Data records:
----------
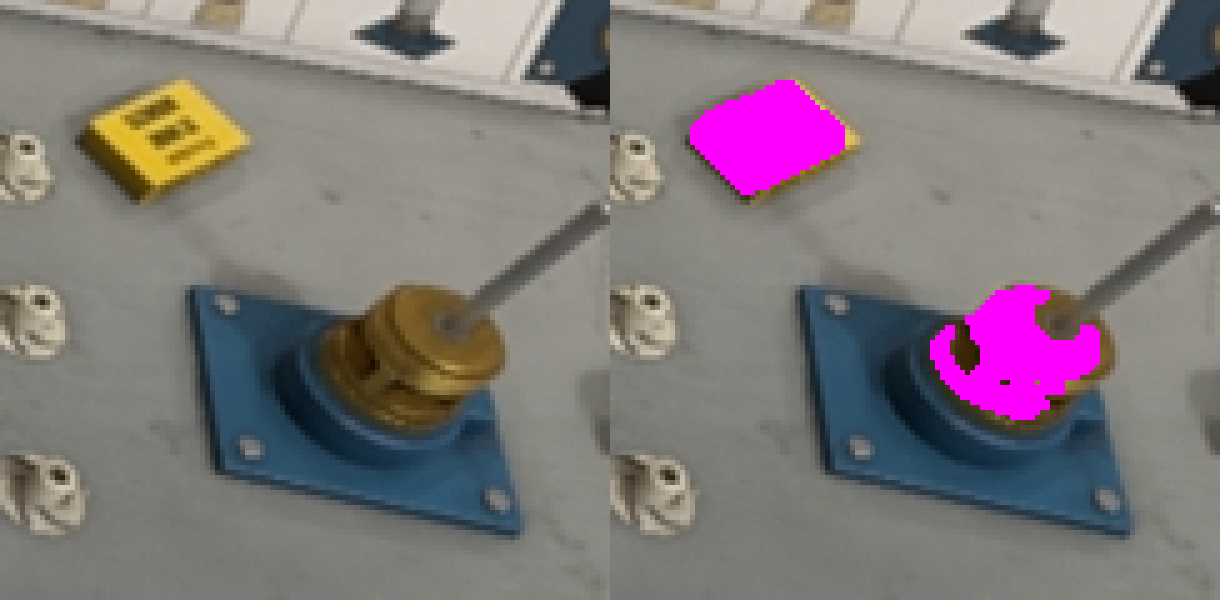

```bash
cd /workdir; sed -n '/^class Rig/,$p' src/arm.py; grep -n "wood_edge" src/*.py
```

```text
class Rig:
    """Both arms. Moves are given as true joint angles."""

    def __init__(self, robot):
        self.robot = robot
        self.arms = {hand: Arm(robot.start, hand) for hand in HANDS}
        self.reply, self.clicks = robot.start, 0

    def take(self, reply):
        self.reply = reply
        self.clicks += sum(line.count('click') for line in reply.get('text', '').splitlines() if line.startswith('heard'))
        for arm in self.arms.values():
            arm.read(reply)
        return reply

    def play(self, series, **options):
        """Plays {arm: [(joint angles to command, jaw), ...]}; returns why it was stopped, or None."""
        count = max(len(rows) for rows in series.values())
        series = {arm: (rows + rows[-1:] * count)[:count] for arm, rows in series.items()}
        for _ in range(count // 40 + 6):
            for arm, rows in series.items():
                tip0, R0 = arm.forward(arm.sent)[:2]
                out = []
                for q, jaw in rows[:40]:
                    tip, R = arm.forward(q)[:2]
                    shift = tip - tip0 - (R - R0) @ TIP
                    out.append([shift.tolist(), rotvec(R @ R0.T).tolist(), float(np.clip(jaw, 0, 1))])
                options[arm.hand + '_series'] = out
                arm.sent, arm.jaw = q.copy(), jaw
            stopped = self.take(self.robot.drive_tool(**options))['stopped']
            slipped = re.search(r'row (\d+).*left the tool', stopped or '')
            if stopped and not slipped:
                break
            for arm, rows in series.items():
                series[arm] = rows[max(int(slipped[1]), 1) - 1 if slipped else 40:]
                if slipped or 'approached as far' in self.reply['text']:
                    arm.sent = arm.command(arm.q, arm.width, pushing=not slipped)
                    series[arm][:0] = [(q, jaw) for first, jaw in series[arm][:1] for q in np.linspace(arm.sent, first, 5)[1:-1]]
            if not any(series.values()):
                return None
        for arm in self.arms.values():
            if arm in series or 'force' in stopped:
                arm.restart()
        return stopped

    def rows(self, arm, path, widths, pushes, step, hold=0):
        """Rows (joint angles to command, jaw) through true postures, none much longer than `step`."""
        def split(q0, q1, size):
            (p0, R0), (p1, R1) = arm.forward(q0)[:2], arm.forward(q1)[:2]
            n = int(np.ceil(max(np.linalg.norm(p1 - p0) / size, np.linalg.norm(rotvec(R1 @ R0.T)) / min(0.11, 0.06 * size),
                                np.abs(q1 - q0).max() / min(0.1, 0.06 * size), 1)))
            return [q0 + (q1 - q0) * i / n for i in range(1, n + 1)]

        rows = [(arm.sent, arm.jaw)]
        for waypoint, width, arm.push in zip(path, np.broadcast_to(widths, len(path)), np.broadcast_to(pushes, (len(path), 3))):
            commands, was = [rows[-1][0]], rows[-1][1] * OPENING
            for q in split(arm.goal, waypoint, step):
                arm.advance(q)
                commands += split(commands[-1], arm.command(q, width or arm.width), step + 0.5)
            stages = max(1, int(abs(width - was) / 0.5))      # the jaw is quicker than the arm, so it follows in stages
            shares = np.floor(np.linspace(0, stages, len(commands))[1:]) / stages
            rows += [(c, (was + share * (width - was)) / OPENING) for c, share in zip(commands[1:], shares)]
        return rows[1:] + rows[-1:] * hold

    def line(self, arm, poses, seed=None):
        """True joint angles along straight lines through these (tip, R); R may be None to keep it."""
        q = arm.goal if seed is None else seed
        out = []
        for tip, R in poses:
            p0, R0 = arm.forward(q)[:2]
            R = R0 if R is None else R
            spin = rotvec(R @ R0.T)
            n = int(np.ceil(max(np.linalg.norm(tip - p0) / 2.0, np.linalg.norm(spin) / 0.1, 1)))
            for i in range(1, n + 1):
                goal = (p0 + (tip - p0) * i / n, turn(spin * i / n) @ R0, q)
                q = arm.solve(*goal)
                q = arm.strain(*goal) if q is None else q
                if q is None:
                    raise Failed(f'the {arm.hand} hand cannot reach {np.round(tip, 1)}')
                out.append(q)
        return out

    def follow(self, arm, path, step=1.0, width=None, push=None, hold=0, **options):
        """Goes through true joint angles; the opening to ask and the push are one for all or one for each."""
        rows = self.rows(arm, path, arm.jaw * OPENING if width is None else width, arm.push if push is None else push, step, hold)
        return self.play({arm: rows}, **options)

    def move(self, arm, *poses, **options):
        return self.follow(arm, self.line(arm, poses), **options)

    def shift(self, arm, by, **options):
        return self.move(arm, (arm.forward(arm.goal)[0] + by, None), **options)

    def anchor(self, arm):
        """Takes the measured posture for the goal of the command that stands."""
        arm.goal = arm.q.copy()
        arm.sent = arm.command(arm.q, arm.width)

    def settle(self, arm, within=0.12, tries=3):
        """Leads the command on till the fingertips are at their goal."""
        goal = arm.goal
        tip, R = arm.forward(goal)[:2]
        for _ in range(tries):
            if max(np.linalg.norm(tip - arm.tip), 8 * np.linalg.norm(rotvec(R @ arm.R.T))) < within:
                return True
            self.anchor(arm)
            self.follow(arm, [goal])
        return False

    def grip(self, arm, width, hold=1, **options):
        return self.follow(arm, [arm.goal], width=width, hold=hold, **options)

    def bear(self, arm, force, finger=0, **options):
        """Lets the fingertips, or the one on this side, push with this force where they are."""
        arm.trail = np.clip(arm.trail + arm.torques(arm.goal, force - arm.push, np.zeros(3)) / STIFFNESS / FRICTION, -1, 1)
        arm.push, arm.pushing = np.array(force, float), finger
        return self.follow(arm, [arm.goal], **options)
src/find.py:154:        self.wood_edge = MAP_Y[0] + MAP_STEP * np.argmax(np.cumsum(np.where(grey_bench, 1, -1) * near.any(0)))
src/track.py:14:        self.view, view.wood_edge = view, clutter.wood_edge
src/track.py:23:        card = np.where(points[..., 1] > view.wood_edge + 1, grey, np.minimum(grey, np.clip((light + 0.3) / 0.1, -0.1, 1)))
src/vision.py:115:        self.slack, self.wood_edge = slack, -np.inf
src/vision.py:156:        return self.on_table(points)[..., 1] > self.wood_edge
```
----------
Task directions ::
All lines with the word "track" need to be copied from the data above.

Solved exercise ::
src/track.py:14:        self.view, view.wood_edge = view, clutter.wood_edge
src/track.py:23:        card = np.where(points[..., 1] > view.wood_edge + 1, grey, np.minimum(grey, np.clip((light + 0.3) / 0.1, -0.1, 1)))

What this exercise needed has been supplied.